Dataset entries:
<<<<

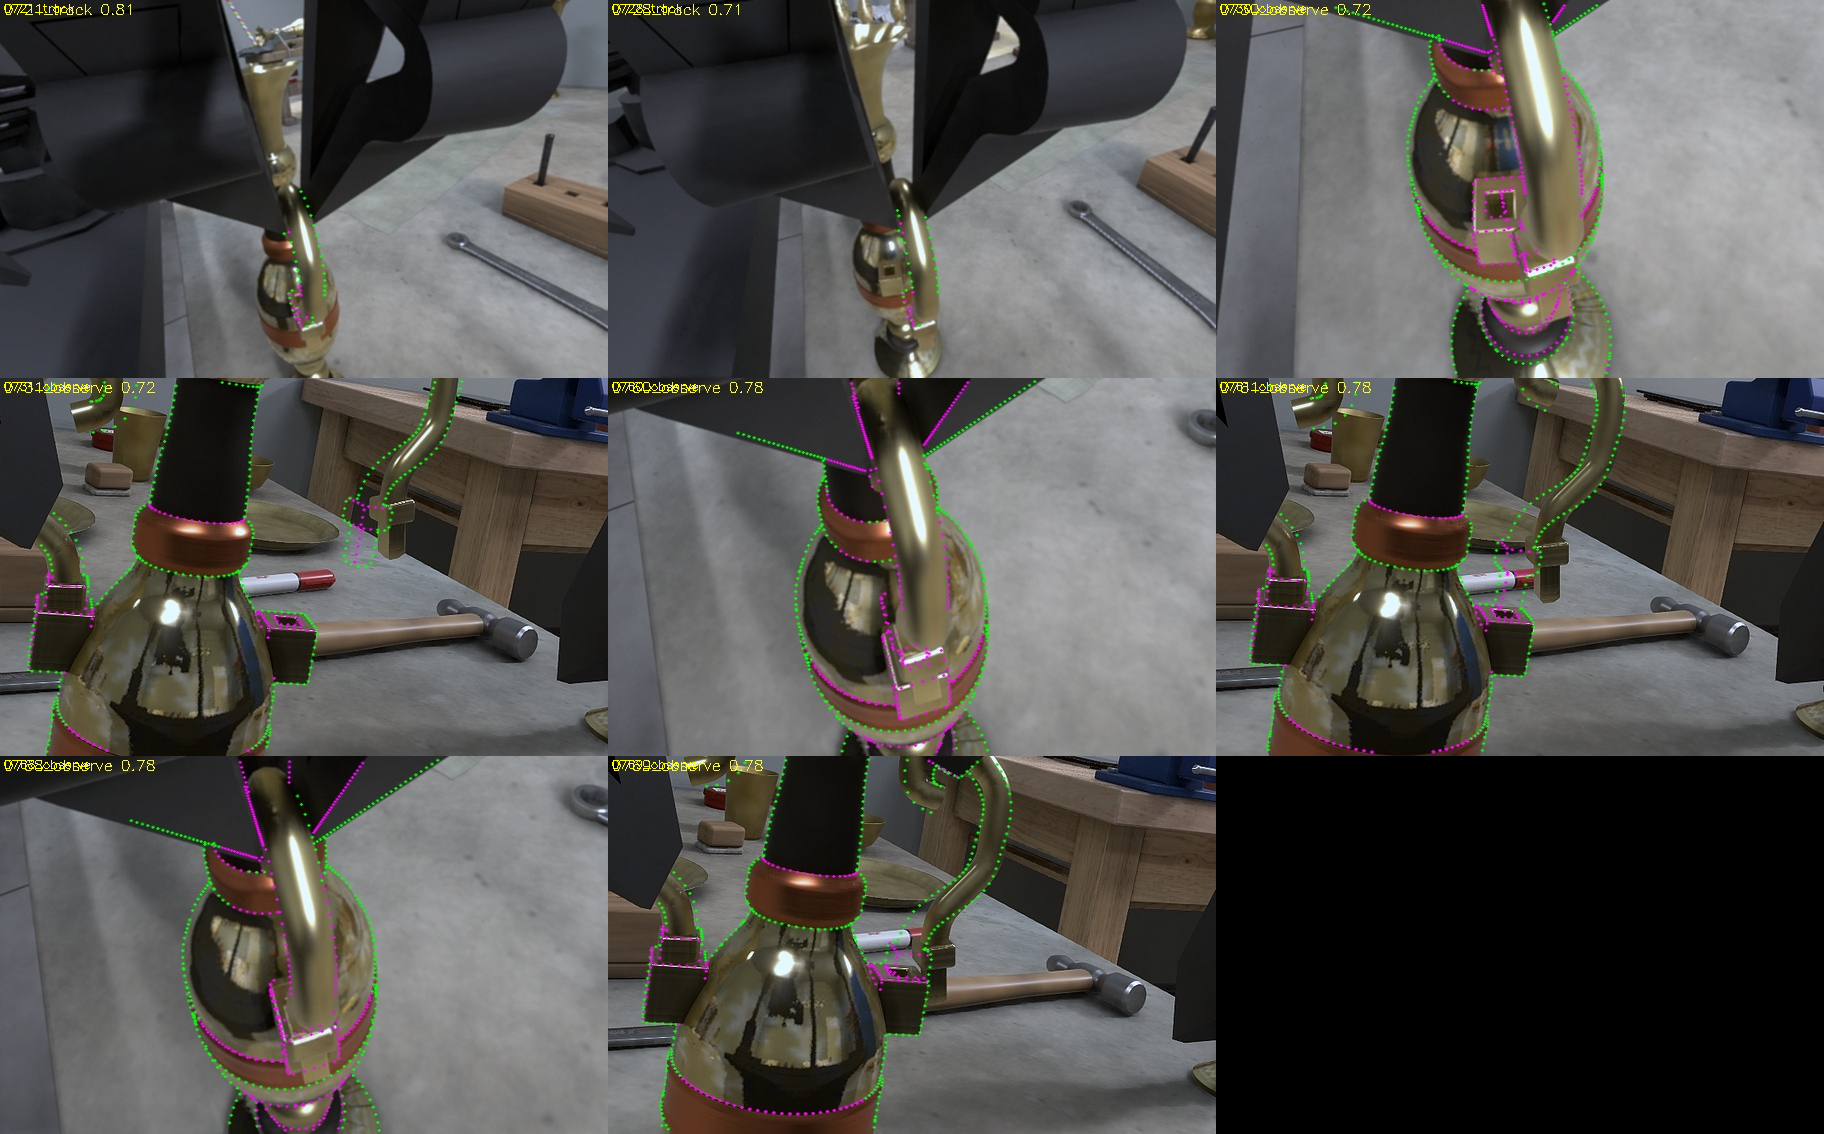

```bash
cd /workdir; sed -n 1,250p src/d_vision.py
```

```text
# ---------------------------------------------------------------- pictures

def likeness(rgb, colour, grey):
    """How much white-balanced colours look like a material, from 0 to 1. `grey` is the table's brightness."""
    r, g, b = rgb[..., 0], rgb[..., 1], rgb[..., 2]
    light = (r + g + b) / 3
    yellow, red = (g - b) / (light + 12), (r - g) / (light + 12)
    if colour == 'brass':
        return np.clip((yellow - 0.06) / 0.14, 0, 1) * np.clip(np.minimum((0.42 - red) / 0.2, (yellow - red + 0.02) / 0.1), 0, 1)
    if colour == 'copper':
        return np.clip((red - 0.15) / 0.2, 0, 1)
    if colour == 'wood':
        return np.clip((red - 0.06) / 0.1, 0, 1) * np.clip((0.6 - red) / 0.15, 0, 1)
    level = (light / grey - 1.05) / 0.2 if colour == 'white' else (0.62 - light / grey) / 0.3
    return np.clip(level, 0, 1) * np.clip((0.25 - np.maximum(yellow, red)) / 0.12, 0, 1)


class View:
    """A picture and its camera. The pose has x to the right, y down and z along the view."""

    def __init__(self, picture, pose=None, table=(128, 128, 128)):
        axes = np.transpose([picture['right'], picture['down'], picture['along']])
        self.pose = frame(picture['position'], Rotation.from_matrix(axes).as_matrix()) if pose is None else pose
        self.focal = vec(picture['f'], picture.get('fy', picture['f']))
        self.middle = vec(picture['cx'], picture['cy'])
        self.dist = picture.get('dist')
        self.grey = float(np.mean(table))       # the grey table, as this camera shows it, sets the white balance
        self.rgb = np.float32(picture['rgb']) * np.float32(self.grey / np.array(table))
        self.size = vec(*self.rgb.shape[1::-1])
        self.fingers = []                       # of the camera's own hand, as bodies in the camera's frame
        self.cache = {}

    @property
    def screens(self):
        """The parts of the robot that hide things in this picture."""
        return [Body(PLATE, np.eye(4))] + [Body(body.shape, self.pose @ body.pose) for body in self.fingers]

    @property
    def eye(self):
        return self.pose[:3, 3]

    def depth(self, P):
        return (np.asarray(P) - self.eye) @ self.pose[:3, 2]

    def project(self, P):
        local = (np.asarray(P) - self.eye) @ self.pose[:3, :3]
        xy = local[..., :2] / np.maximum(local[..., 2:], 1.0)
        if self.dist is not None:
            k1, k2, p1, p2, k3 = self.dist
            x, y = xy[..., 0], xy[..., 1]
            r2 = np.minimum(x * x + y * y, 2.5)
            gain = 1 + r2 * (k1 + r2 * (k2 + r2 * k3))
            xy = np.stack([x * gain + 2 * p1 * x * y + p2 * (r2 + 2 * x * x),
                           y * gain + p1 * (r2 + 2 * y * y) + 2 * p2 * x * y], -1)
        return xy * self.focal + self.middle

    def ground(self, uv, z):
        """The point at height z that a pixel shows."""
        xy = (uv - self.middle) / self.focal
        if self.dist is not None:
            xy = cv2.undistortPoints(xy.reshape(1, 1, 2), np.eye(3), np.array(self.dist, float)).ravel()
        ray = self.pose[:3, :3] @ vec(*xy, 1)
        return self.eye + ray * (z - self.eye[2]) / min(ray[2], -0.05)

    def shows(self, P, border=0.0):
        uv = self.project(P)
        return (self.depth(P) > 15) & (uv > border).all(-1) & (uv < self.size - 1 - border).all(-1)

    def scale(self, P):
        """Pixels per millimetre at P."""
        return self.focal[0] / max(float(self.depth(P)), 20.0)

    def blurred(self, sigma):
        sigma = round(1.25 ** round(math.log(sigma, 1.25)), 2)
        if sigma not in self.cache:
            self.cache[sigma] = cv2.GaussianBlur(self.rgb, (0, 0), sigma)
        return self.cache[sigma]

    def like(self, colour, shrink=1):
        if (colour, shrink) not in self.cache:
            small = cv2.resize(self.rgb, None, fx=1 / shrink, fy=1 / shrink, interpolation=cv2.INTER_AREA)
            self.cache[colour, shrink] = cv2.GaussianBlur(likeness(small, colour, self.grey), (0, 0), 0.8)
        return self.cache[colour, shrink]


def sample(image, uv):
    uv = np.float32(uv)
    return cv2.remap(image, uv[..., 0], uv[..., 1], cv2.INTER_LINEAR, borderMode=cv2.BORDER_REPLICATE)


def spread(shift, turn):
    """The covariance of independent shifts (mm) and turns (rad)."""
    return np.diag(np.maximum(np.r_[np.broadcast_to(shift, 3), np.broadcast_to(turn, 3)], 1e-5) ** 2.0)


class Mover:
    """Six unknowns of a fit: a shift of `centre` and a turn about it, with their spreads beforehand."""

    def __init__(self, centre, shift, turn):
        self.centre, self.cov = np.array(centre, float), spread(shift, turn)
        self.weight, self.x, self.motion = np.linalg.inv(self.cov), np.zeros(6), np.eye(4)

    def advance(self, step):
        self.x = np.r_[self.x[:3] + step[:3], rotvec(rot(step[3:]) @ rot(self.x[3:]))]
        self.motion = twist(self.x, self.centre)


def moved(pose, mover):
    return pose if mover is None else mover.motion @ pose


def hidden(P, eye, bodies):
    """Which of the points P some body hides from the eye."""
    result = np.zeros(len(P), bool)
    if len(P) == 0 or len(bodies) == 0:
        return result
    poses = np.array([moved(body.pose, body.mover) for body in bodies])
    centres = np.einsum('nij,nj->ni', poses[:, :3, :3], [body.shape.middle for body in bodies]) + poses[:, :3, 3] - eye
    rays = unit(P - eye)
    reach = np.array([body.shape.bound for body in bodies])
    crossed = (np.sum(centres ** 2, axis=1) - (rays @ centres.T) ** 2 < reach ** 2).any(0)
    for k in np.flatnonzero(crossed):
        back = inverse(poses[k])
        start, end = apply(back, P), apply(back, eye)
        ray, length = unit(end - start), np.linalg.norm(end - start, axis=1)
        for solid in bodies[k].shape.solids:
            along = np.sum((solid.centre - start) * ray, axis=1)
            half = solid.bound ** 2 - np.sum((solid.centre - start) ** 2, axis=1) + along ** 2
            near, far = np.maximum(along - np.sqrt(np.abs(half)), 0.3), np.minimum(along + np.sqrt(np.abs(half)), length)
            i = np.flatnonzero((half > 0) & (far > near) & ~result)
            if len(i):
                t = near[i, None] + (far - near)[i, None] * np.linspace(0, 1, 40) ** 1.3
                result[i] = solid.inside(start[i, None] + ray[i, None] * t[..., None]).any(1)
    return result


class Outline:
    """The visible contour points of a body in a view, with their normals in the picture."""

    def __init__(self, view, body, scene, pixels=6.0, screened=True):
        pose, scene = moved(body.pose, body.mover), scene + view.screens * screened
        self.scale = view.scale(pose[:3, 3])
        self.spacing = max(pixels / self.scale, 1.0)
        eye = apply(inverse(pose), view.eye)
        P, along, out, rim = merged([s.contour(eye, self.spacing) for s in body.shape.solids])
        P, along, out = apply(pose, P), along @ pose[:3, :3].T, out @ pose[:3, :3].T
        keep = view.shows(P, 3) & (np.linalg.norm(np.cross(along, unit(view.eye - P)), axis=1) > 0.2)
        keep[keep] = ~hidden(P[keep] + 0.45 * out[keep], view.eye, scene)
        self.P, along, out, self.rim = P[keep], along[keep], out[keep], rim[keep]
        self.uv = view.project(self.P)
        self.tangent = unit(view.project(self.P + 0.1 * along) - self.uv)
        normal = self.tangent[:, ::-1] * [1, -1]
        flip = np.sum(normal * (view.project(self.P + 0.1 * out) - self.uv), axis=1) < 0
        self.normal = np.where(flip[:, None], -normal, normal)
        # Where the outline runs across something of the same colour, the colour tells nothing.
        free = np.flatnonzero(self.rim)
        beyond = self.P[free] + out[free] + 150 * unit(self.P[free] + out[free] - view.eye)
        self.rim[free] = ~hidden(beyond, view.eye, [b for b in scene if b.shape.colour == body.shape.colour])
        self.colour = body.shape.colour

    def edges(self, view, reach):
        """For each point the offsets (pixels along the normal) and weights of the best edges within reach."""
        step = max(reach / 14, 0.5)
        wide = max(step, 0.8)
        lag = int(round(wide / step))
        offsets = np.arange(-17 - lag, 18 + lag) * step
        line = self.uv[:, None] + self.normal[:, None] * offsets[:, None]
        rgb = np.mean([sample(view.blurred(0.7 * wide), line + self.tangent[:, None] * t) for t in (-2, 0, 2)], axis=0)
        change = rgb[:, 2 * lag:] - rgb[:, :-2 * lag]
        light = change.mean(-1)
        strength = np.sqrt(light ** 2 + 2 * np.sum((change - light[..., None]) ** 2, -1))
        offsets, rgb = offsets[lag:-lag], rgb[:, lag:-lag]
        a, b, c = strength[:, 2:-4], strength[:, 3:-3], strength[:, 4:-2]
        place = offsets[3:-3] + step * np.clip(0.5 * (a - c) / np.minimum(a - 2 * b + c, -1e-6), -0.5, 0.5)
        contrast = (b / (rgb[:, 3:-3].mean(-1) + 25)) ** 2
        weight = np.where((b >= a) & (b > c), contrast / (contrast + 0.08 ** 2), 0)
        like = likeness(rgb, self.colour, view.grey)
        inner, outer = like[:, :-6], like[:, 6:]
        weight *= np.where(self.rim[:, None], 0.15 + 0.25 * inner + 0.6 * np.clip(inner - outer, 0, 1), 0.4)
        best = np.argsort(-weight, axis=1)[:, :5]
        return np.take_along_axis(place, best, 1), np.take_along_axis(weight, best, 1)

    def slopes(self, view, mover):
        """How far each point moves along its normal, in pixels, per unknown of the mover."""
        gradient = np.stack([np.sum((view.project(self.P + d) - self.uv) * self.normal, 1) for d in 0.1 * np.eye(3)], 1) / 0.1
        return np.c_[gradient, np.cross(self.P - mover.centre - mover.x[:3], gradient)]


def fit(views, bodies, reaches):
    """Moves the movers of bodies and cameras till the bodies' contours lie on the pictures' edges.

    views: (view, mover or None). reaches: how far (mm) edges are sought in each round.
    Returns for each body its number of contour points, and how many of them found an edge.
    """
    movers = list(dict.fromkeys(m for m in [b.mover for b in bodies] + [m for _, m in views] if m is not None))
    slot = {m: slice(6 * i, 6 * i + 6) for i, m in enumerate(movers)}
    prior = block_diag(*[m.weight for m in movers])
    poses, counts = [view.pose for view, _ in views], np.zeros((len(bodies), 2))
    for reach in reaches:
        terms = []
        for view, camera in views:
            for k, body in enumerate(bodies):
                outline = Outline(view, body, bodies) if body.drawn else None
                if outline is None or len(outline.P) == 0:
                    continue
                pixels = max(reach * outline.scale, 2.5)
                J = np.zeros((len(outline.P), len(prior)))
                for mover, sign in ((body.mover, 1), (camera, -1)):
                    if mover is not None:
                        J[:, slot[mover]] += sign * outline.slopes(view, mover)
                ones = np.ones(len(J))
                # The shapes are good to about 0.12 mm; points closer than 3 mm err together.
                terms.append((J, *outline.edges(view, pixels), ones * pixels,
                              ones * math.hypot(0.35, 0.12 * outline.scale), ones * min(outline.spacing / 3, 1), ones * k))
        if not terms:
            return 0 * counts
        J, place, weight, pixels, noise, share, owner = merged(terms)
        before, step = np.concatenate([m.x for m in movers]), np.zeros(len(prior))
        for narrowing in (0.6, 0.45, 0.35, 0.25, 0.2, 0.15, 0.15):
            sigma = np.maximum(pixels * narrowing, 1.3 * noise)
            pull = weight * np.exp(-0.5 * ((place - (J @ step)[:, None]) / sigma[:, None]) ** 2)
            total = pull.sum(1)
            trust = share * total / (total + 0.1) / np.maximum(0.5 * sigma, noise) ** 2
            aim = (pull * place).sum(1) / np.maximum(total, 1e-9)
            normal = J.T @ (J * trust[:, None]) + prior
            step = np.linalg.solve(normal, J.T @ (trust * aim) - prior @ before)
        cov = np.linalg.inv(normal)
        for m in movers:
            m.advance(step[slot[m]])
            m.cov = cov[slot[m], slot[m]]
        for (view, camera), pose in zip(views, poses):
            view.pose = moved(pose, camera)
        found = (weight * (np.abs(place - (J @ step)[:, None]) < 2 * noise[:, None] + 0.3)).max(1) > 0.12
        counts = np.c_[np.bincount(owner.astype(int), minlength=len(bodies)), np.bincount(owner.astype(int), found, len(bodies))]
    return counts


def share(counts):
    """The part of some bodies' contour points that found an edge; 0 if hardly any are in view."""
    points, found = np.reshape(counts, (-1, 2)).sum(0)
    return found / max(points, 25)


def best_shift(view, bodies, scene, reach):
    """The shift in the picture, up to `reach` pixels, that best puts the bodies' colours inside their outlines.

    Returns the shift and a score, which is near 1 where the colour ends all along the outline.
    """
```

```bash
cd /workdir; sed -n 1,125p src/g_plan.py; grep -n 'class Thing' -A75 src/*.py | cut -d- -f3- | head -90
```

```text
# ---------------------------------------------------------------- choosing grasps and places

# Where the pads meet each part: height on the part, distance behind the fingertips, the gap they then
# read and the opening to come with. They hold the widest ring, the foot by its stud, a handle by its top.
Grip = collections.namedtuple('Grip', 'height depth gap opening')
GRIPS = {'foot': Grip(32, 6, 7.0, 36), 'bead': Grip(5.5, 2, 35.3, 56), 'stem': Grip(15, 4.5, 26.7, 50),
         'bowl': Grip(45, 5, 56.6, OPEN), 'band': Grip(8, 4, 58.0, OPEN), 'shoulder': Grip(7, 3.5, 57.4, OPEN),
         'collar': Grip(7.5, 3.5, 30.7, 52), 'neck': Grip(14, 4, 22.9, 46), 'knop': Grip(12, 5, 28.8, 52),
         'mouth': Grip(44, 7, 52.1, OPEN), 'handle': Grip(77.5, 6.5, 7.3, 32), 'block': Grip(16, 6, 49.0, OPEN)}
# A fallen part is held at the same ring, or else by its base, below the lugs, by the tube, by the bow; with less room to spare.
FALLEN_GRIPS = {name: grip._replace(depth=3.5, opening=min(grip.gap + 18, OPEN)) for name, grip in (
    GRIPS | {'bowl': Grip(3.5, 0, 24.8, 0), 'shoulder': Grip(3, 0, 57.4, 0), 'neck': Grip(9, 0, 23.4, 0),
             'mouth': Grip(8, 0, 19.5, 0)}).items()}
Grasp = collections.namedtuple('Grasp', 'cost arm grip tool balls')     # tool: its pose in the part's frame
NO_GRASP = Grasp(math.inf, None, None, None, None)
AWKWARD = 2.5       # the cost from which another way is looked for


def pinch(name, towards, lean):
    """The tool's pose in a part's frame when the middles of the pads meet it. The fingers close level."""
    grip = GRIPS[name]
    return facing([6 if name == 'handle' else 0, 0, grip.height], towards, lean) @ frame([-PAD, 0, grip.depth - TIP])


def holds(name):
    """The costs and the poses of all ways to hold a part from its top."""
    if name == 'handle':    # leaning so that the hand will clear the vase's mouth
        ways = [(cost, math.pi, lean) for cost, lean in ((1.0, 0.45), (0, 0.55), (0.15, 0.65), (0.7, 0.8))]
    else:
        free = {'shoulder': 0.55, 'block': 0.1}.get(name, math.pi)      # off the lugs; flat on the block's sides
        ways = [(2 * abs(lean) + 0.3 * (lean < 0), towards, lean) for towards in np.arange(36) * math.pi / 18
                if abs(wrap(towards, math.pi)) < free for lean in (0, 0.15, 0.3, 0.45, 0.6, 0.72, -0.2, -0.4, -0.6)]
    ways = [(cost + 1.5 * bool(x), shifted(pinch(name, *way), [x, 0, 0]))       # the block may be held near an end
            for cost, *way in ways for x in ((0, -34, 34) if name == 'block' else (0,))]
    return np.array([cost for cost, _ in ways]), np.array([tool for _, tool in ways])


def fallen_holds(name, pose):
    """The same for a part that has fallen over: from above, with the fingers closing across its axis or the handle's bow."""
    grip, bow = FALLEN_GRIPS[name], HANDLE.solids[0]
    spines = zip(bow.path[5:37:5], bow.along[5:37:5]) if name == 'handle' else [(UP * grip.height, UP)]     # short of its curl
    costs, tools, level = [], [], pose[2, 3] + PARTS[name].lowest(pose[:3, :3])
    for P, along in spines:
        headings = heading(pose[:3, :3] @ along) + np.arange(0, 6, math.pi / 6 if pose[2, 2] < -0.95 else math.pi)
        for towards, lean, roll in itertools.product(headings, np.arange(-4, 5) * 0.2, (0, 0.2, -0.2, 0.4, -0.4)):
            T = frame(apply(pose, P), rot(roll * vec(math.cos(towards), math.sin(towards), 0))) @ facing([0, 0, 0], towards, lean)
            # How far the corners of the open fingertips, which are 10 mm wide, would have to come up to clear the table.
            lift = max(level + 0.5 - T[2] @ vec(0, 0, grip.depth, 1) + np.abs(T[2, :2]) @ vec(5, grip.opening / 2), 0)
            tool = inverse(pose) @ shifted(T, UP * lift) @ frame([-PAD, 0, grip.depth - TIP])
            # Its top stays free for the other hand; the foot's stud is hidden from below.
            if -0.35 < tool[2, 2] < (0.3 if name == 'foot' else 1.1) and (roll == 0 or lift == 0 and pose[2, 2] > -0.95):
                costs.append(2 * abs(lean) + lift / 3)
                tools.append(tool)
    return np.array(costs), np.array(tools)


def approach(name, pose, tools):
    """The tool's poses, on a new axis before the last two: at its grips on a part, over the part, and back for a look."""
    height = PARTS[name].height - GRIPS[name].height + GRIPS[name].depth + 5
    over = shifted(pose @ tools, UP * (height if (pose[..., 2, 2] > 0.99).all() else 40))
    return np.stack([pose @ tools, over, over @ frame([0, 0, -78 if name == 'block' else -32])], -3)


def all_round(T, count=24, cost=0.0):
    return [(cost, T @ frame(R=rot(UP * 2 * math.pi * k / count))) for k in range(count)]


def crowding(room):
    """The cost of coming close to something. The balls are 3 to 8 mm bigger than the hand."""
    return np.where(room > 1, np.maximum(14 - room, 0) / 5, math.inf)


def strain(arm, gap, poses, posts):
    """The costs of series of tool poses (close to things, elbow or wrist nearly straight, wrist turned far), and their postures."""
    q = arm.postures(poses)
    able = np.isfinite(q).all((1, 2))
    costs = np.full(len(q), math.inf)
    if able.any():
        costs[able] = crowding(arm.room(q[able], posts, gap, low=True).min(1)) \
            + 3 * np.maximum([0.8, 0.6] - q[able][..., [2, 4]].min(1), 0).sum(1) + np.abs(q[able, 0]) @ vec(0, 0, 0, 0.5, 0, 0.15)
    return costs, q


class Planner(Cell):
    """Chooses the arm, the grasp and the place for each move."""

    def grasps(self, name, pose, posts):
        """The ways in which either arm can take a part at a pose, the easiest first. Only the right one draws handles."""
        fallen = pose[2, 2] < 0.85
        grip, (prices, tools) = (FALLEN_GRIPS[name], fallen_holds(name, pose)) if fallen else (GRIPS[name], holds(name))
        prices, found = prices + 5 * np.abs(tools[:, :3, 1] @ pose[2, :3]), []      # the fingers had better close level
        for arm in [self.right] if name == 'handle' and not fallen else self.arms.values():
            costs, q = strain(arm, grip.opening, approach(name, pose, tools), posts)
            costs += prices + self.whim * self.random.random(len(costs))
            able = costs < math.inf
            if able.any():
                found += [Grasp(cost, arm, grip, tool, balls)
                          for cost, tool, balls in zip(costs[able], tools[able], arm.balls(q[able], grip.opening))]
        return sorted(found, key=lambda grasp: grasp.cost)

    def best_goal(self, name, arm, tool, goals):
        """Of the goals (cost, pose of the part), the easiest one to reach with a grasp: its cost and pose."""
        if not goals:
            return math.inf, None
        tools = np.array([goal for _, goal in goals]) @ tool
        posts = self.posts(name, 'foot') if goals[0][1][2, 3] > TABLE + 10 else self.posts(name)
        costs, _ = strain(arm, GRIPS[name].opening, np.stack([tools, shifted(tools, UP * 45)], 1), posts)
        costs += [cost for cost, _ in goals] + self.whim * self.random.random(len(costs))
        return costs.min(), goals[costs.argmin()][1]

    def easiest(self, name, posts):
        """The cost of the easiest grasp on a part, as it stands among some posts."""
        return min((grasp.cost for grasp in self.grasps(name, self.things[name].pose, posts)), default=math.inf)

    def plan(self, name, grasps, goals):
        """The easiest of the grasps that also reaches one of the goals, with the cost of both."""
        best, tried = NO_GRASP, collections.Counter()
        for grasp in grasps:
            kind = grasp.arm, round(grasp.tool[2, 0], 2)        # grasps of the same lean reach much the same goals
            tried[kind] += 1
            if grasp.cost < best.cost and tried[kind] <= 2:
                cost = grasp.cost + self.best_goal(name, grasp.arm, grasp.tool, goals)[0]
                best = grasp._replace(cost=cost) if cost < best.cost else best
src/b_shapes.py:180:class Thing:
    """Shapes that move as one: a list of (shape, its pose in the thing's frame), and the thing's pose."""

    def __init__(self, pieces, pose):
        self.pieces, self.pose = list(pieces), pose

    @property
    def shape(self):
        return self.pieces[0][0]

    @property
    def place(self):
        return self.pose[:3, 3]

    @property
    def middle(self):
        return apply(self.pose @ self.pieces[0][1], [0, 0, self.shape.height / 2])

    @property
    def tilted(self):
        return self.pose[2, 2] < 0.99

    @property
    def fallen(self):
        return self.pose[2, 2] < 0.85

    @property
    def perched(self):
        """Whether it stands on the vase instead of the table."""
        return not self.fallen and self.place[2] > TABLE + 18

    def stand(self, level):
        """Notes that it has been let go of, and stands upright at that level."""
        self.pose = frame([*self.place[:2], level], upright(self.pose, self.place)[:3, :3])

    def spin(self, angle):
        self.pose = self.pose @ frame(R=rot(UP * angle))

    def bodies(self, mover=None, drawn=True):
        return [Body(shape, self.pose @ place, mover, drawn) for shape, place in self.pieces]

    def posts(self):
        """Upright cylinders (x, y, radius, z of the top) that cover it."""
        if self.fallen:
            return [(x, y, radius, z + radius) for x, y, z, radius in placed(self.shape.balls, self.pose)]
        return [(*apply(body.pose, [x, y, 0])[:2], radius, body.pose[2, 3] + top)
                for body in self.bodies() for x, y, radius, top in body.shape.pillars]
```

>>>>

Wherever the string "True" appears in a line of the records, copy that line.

    def __init__(self, view, body, scene, pixels=6.0, screened=True):
        costs[able] = crowding(arm.room(q[able], posts, gap, low=True).min(1)) \
    def bodies(self, mover=None, drawn=True):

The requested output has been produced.